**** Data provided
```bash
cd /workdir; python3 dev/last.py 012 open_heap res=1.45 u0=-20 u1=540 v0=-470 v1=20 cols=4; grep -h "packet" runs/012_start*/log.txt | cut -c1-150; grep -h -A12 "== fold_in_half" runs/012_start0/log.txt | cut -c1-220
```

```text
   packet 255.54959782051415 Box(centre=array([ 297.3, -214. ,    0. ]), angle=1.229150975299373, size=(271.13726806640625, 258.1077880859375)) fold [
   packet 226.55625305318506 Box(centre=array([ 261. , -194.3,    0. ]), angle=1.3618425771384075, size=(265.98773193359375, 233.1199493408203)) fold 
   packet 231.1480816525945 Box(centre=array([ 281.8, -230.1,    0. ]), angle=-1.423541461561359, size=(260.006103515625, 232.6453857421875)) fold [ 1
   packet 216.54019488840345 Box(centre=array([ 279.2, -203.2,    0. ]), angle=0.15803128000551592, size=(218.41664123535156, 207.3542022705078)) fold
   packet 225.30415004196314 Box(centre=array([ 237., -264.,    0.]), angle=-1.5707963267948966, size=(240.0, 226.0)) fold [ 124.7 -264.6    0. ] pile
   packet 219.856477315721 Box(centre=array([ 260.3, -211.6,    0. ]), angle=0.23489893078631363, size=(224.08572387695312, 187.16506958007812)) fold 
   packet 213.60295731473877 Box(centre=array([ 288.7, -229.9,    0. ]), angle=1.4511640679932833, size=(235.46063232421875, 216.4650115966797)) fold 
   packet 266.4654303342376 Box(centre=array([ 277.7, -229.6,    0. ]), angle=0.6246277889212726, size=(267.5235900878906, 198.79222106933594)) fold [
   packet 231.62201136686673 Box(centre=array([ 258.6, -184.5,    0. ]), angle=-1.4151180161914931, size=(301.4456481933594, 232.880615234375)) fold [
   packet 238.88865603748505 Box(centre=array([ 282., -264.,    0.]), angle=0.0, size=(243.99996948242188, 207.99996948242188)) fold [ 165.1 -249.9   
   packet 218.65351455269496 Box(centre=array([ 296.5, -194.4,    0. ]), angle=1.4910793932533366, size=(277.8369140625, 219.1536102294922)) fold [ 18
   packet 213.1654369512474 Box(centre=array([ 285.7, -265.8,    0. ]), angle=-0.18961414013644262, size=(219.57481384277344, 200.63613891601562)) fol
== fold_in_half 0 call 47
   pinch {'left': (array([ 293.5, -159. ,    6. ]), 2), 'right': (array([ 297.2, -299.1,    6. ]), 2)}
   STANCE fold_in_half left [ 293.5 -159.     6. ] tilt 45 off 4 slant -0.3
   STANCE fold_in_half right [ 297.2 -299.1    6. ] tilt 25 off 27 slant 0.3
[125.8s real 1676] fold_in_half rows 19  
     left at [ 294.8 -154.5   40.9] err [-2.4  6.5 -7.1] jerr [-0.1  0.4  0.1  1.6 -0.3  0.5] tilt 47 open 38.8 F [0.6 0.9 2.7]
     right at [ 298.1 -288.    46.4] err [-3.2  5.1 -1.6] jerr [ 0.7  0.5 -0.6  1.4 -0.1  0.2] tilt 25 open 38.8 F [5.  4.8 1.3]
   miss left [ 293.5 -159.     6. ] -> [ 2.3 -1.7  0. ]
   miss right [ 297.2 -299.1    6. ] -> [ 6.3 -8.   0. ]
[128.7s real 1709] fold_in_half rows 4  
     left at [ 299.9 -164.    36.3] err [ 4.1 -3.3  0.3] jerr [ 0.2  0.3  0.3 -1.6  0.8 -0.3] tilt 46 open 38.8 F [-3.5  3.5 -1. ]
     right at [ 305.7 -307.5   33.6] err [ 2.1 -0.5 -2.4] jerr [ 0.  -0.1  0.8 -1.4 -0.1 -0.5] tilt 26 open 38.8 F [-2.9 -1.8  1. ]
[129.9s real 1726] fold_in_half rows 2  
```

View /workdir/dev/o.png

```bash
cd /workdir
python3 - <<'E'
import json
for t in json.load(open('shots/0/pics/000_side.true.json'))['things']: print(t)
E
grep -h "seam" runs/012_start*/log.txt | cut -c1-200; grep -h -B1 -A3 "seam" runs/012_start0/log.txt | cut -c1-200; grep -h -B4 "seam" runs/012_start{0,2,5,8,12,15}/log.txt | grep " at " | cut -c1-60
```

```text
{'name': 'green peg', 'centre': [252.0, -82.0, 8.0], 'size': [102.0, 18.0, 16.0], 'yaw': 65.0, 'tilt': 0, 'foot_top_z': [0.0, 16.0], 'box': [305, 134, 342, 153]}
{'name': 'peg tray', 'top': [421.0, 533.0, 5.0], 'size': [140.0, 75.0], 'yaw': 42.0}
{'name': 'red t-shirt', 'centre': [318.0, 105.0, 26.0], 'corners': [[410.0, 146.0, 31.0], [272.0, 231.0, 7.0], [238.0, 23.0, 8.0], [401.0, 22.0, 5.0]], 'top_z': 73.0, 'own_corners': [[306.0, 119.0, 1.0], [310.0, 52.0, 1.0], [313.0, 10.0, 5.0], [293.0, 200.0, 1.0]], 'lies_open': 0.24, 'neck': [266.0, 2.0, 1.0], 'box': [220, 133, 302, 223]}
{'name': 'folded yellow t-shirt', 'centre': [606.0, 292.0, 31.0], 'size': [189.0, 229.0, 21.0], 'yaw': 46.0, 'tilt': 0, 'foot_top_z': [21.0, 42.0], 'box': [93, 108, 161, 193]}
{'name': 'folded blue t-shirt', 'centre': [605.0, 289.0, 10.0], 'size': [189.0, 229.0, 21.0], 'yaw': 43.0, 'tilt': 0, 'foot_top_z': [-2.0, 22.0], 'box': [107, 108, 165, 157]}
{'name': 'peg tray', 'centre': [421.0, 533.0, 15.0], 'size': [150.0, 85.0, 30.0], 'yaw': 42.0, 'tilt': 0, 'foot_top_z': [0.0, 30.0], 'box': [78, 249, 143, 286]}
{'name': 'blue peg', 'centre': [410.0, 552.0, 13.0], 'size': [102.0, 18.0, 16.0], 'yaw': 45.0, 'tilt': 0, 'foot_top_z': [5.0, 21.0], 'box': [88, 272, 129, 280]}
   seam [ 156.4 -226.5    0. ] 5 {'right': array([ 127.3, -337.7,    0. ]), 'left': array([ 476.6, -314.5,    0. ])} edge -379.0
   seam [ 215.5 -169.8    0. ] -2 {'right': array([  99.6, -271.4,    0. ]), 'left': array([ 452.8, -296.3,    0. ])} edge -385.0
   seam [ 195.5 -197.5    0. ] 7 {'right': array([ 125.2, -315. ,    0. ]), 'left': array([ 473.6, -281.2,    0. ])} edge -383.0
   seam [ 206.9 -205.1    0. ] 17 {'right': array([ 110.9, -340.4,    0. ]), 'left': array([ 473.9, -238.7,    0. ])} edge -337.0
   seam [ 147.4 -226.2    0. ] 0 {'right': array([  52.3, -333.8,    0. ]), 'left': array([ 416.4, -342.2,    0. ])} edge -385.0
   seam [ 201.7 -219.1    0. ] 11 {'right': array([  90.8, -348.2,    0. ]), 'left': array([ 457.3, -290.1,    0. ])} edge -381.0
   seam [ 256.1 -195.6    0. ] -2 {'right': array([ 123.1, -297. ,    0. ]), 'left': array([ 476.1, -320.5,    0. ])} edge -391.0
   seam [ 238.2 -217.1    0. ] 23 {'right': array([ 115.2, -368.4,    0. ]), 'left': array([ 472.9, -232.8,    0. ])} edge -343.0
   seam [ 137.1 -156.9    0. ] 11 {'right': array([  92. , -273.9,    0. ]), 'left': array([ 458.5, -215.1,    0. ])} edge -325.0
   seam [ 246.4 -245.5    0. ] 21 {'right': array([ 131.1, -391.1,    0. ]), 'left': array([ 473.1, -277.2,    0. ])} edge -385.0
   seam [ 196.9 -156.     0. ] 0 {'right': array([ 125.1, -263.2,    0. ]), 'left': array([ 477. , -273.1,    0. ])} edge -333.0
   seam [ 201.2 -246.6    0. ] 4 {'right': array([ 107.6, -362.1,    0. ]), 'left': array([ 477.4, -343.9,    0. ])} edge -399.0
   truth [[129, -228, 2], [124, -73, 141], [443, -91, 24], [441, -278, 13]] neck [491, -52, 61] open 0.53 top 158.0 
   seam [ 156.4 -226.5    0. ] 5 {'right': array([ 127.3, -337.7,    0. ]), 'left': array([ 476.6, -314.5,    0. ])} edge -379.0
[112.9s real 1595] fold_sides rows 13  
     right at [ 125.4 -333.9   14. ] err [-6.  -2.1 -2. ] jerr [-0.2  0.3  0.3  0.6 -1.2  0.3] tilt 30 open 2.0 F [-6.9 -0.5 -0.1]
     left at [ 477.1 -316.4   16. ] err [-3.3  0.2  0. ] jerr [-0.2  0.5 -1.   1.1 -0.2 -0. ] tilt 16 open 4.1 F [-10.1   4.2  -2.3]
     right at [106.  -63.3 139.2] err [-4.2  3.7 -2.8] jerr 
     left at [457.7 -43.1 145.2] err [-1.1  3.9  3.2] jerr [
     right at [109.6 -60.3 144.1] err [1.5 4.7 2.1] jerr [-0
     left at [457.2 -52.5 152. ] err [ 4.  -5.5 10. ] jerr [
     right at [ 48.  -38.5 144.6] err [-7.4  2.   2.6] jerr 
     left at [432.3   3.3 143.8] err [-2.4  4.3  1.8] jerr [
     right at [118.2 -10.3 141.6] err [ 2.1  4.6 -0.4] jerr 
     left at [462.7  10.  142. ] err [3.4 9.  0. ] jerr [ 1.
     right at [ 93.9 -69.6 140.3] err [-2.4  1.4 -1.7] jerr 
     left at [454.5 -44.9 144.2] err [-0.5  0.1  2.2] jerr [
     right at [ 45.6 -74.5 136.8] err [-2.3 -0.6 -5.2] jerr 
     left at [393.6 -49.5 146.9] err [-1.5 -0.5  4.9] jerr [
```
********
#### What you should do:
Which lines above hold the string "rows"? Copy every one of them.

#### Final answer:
[125.8s real 1676] fold_in_half rows 19  
[128.7s real 1709] fold_in_half rows 4  
[129.9s real 1726] fold_in_half rows 2  
[112.9s real 1595] fold_sides rows 13  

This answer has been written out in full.